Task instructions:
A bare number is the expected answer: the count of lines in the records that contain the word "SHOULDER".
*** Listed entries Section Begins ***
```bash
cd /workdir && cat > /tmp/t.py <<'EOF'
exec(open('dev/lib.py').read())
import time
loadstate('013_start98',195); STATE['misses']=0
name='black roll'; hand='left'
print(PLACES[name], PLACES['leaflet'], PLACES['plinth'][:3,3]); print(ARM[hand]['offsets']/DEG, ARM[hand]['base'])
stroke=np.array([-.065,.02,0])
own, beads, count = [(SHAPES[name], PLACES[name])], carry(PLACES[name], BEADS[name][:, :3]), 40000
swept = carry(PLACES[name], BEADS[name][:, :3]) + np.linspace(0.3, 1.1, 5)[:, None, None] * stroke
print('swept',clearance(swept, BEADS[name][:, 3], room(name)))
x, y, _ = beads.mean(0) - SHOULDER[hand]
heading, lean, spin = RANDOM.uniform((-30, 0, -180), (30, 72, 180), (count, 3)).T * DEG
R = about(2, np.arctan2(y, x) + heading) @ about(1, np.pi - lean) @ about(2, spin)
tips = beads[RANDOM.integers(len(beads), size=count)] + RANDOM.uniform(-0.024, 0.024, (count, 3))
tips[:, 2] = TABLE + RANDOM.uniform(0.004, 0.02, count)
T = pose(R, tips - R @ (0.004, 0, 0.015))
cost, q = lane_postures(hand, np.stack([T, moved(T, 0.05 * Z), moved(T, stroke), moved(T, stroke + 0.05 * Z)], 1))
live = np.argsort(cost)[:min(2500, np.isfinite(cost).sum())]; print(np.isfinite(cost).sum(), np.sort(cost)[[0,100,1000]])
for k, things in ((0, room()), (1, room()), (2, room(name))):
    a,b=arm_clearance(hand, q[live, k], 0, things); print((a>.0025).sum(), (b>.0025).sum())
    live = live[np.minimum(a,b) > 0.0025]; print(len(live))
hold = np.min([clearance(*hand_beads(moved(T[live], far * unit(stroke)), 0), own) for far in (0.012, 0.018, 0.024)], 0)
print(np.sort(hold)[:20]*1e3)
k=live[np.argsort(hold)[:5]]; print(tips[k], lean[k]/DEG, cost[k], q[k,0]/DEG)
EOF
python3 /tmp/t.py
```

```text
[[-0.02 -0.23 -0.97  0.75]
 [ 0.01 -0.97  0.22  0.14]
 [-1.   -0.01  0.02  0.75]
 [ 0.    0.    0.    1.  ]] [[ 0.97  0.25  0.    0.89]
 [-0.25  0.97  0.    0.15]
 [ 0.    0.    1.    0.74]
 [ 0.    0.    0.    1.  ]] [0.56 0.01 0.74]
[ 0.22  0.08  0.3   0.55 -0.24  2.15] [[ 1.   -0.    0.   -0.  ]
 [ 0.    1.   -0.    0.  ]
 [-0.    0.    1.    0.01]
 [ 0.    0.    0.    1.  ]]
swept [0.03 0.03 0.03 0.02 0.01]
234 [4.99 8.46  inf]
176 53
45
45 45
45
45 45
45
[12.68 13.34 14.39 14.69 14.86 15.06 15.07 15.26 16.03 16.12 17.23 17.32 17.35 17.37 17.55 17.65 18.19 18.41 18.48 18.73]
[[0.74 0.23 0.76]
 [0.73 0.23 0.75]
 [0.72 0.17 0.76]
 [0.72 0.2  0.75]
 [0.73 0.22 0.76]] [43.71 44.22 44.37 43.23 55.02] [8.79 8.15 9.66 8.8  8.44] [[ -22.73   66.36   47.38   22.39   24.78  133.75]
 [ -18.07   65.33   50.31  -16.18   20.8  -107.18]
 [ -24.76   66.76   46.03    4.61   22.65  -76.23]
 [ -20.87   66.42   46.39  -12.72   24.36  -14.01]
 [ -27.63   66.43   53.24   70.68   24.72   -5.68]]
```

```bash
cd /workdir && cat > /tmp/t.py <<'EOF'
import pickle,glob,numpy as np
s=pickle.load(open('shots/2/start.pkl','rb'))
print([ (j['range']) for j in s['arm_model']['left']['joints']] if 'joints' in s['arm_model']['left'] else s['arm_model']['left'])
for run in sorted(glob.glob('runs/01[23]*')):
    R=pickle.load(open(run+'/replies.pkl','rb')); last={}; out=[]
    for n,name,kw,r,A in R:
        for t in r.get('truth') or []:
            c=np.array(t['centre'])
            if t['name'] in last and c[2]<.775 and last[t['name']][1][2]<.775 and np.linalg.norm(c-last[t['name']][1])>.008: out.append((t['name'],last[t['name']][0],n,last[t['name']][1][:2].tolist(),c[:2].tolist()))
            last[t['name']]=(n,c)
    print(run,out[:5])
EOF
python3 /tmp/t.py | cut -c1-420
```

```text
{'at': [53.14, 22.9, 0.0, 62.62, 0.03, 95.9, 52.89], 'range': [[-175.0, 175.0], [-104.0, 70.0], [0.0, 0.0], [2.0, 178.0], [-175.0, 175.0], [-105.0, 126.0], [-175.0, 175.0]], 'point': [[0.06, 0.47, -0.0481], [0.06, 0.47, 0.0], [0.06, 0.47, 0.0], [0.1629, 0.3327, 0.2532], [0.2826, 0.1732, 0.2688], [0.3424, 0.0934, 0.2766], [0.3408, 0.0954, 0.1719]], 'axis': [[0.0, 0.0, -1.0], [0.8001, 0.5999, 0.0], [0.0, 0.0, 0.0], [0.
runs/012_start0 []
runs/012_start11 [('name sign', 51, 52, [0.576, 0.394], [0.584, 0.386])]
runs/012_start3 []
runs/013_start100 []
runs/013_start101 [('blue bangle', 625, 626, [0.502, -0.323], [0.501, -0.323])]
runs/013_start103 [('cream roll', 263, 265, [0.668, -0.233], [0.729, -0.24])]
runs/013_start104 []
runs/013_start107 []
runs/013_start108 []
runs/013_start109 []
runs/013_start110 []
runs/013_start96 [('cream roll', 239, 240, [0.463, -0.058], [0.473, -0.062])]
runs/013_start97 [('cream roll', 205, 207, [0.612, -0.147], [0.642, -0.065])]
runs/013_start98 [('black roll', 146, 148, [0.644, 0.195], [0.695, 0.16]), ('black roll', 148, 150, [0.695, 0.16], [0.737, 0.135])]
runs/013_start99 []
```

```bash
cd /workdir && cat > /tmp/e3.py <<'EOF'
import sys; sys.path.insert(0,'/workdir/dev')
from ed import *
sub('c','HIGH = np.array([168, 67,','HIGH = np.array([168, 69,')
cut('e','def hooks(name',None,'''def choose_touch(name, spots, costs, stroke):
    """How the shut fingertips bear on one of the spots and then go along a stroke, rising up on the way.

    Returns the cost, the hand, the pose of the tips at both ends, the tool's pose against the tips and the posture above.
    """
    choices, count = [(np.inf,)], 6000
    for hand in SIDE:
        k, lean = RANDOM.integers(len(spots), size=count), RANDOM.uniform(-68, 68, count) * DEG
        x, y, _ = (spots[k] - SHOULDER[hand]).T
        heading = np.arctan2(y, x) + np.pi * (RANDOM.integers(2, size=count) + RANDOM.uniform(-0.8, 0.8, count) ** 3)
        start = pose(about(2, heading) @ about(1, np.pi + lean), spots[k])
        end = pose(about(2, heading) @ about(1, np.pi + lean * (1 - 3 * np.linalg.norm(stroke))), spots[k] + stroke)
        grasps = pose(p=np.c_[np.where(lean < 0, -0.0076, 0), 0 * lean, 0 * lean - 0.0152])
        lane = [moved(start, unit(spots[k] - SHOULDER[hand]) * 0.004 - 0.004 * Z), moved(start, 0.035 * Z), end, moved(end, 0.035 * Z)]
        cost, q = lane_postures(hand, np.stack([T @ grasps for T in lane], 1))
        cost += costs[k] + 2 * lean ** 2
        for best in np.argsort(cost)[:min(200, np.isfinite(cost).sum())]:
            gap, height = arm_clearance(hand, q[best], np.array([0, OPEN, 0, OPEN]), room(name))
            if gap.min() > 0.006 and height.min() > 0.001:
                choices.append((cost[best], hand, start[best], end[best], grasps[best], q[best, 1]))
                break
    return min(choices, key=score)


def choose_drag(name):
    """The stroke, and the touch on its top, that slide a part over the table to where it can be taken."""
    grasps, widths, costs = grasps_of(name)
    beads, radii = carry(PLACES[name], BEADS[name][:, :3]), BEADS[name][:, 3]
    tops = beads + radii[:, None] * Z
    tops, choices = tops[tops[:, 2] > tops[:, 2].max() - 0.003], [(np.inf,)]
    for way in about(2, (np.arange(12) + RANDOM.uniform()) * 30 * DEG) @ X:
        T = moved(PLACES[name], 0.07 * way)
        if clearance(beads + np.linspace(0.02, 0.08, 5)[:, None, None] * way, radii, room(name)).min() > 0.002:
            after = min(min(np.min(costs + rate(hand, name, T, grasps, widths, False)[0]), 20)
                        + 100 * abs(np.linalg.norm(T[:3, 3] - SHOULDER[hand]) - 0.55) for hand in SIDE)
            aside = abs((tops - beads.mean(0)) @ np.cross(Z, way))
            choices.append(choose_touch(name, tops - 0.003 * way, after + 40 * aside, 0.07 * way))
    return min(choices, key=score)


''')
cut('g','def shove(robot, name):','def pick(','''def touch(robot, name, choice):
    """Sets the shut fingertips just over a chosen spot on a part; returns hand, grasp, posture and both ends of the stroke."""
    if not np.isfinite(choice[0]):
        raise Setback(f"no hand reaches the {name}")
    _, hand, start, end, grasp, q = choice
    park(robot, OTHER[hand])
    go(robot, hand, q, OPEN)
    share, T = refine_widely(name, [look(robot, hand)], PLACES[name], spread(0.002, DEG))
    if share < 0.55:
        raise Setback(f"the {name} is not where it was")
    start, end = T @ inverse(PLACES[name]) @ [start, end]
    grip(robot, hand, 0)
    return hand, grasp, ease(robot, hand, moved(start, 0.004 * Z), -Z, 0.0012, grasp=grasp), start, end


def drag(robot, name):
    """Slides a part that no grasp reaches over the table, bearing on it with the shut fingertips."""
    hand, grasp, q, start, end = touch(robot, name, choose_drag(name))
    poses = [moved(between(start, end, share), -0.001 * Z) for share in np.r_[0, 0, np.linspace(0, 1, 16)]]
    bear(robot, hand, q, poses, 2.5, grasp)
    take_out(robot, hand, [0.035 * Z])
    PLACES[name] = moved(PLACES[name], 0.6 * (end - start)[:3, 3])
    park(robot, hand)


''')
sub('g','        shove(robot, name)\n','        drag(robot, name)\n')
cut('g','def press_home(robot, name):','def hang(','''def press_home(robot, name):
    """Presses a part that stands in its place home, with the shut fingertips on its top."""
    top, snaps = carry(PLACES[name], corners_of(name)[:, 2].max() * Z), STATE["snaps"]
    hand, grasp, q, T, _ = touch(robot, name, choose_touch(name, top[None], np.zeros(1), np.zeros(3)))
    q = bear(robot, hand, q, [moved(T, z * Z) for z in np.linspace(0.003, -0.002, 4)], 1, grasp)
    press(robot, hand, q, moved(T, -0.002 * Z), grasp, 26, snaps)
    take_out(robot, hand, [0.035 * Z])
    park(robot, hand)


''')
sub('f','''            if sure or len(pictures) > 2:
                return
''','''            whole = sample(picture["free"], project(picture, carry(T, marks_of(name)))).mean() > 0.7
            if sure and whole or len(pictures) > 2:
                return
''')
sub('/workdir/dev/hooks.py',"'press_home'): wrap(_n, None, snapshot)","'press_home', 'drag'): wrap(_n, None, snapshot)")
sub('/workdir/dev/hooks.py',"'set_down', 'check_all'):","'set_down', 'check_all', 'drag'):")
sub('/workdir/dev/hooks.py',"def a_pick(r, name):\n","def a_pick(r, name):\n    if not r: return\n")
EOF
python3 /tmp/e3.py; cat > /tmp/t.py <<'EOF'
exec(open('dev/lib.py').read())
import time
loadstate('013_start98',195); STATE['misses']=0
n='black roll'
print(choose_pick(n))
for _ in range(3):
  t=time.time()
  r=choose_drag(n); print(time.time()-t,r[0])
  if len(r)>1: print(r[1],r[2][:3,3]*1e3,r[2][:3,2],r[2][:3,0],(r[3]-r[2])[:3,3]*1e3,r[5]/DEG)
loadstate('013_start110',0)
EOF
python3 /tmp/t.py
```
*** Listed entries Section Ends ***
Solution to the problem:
4